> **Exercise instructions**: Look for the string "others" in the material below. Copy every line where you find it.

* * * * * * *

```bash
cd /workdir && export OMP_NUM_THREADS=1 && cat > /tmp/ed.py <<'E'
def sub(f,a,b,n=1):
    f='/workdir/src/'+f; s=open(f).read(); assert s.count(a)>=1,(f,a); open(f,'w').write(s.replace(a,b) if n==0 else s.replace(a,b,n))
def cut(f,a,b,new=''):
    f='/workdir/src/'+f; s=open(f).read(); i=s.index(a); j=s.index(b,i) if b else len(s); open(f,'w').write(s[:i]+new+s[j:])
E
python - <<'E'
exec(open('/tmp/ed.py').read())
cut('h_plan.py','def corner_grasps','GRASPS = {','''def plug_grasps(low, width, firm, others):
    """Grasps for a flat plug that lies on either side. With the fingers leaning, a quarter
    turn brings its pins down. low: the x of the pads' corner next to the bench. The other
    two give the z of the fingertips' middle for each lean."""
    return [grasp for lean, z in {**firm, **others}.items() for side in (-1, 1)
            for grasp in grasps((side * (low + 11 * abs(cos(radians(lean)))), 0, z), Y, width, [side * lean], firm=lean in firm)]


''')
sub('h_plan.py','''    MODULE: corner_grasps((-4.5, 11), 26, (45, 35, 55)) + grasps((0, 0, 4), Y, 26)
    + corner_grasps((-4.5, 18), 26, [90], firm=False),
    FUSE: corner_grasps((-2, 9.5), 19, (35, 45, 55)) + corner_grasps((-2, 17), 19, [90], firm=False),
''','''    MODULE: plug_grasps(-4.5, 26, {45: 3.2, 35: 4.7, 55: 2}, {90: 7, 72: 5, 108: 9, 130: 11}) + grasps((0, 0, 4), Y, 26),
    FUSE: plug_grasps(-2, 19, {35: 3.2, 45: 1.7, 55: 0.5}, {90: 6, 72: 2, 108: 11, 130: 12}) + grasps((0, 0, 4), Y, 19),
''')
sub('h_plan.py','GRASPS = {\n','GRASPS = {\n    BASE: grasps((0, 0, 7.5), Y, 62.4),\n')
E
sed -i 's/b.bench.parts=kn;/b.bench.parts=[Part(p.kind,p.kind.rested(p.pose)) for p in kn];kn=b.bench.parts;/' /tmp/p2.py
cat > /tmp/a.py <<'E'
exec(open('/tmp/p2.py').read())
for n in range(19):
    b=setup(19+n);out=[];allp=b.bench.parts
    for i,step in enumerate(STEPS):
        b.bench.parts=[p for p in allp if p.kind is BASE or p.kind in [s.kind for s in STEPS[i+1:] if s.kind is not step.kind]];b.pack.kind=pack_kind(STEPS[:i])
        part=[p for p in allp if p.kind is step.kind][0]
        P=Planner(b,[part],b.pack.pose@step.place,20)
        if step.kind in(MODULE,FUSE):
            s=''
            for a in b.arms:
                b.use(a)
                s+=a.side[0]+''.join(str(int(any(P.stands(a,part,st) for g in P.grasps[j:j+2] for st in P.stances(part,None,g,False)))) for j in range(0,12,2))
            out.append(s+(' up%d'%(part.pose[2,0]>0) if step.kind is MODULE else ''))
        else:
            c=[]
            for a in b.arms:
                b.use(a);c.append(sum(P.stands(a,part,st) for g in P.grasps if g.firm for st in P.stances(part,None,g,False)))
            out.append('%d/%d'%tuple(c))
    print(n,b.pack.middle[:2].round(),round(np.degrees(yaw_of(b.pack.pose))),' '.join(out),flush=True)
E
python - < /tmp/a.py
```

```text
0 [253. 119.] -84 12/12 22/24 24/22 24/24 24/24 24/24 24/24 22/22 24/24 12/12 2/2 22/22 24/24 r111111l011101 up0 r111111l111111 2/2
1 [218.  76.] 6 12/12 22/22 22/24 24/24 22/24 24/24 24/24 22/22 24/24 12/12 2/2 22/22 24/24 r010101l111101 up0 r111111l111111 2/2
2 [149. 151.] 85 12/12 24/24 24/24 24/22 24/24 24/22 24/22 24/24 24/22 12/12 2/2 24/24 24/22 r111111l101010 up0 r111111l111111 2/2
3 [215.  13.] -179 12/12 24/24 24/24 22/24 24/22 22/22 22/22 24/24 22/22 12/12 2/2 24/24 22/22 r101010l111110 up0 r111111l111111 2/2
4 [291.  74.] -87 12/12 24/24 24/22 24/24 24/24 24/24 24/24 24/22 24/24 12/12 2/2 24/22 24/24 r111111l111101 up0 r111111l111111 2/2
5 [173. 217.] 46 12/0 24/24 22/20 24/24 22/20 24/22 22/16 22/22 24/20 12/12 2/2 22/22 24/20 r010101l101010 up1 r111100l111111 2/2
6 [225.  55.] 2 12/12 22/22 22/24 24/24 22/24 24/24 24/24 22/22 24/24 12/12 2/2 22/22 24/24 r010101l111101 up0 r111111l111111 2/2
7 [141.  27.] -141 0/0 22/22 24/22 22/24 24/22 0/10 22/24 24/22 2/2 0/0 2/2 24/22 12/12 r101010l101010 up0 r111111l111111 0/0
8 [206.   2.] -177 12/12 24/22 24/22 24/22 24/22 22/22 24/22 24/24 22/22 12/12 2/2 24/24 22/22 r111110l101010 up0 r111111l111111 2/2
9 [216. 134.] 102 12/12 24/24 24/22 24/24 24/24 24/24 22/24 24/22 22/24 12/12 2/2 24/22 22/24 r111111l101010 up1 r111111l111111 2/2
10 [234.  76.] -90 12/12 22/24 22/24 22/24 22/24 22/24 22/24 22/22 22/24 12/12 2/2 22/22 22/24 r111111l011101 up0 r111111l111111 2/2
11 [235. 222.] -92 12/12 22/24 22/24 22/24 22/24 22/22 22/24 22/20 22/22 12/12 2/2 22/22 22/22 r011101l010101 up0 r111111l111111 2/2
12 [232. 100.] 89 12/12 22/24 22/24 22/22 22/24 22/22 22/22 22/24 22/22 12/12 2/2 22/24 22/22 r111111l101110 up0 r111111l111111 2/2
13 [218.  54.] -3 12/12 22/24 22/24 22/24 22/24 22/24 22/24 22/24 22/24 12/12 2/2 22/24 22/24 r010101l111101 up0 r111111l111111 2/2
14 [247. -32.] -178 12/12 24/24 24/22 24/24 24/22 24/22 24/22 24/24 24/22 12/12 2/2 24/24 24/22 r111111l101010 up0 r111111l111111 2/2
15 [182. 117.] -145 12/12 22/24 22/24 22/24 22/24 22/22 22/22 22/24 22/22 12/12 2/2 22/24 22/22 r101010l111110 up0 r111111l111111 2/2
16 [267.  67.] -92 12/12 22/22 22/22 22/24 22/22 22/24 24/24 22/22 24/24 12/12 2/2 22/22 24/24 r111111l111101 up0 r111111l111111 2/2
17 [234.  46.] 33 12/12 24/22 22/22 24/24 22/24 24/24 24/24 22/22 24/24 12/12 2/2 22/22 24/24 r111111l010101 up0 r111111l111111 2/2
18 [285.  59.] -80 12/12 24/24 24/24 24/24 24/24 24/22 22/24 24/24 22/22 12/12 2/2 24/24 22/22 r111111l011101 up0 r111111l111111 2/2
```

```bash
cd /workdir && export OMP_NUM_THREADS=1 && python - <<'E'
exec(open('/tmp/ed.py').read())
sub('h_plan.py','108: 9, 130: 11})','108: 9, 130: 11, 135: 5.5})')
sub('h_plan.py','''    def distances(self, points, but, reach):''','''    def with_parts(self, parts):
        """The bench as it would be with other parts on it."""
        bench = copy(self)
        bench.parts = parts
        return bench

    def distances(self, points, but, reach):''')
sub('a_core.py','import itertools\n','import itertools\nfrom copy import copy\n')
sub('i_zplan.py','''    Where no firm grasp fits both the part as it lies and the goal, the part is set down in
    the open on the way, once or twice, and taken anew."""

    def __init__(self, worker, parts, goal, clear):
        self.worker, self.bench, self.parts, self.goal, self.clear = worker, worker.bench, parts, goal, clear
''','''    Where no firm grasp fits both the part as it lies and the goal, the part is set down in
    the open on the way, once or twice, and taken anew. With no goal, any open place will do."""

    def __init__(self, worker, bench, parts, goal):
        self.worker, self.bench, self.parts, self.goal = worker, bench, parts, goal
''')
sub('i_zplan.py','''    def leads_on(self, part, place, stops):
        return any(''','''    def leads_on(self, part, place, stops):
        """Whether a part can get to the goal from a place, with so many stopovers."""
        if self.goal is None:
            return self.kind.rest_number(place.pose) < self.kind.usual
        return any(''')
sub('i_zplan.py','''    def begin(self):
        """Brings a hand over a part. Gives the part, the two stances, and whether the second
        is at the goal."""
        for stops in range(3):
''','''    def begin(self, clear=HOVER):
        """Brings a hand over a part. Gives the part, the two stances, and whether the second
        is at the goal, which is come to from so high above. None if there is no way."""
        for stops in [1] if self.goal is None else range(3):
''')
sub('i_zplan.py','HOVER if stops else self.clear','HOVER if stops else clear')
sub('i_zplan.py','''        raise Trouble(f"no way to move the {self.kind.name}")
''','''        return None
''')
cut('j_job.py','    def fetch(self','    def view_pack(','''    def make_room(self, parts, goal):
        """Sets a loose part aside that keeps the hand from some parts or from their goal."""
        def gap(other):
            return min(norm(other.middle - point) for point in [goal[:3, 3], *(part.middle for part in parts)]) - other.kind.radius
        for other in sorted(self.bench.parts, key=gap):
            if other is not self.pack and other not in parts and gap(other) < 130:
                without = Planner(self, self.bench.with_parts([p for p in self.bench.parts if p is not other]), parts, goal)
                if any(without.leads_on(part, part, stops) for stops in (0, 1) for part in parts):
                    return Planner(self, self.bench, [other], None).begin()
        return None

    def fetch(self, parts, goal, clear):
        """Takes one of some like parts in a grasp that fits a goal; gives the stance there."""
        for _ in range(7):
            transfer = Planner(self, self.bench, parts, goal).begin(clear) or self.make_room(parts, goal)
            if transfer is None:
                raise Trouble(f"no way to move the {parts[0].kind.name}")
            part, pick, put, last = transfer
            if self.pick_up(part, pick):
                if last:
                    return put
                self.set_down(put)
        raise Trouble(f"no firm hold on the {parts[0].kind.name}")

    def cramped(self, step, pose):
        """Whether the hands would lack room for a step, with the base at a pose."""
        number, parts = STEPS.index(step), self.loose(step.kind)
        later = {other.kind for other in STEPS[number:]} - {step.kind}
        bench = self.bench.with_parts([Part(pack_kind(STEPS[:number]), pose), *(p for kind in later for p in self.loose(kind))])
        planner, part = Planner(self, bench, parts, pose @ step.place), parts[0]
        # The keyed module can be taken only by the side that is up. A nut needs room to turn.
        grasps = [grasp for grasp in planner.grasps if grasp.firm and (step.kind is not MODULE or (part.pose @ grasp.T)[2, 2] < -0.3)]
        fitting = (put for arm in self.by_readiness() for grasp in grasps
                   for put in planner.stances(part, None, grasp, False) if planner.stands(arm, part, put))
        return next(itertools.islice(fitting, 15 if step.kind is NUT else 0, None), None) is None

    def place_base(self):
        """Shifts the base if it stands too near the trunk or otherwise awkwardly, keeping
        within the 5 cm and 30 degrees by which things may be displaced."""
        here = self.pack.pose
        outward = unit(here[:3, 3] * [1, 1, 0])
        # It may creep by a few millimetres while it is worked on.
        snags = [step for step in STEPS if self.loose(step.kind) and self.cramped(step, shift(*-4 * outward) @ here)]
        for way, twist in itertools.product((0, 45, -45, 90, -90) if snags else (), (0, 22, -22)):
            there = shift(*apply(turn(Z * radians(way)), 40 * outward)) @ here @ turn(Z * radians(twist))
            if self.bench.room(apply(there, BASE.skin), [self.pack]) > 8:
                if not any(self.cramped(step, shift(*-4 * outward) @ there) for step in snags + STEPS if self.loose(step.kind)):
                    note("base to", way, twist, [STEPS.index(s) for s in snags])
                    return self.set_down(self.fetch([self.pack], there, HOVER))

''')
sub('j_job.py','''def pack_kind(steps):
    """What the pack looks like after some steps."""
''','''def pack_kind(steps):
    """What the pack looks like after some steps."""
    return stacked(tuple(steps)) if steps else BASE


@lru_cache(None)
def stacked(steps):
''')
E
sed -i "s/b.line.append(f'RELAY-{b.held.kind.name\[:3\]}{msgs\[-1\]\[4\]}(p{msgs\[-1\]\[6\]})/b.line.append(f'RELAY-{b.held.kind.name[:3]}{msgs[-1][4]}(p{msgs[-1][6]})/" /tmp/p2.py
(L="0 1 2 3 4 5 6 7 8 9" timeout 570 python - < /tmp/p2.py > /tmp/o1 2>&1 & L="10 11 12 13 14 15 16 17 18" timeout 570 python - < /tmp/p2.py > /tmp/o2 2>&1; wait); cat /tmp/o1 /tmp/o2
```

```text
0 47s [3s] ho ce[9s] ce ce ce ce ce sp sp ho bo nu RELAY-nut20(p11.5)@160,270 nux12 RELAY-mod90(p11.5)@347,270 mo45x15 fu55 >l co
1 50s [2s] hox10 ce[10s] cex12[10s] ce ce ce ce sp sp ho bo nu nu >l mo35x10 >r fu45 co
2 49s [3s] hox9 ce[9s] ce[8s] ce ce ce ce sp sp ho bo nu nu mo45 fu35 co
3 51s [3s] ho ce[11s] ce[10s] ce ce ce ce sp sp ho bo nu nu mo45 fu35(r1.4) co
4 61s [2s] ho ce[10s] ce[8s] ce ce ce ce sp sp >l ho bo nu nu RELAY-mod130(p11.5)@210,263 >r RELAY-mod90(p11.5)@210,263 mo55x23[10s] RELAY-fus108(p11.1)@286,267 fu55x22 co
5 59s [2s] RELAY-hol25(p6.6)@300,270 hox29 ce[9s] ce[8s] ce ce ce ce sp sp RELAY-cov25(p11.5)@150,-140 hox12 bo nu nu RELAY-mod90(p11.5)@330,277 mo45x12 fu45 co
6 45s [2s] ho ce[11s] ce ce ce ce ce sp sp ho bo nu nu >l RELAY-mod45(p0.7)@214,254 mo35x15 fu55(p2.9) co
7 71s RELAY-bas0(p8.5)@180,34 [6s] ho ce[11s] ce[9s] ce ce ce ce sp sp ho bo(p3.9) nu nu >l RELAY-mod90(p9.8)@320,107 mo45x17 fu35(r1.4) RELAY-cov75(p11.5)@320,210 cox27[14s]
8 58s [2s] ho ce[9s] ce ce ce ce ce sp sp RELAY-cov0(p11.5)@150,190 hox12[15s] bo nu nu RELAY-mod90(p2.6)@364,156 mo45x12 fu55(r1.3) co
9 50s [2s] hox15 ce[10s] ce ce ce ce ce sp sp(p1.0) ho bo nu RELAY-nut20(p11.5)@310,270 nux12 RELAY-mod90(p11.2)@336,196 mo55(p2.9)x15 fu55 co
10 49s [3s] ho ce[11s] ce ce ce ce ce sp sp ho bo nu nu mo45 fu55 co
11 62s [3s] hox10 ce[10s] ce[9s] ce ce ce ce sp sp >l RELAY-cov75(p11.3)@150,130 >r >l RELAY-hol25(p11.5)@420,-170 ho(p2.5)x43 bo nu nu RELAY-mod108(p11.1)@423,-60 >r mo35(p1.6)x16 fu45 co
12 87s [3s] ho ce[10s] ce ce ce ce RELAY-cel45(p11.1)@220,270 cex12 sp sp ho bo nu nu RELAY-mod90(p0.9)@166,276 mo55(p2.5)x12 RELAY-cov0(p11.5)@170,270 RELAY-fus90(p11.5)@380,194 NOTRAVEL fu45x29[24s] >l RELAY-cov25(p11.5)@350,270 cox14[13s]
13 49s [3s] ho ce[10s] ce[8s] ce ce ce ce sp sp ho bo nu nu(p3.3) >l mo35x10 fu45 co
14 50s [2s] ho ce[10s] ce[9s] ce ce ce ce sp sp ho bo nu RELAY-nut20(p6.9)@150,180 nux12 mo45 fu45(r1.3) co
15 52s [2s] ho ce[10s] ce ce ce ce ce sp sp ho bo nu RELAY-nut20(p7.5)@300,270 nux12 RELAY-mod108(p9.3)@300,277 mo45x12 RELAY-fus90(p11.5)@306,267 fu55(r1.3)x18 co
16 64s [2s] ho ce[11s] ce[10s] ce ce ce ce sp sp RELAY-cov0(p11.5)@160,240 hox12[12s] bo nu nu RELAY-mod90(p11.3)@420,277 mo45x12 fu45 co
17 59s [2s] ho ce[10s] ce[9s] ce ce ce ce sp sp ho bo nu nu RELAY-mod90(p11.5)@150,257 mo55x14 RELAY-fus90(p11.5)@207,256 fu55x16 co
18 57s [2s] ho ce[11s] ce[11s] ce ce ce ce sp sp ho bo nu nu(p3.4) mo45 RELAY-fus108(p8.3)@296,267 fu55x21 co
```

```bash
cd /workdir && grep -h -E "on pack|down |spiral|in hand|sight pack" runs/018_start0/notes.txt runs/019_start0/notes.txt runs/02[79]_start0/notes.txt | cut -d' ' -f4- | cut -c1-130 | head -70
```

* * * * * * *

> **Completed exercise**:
cut('h_plan.py','def corner_grasps','GRASPS = {','''def plug_grasps(low, width, firm, others):
    return [grasp for lean, z in {**firm, **others}.items() for side in (-1, 1)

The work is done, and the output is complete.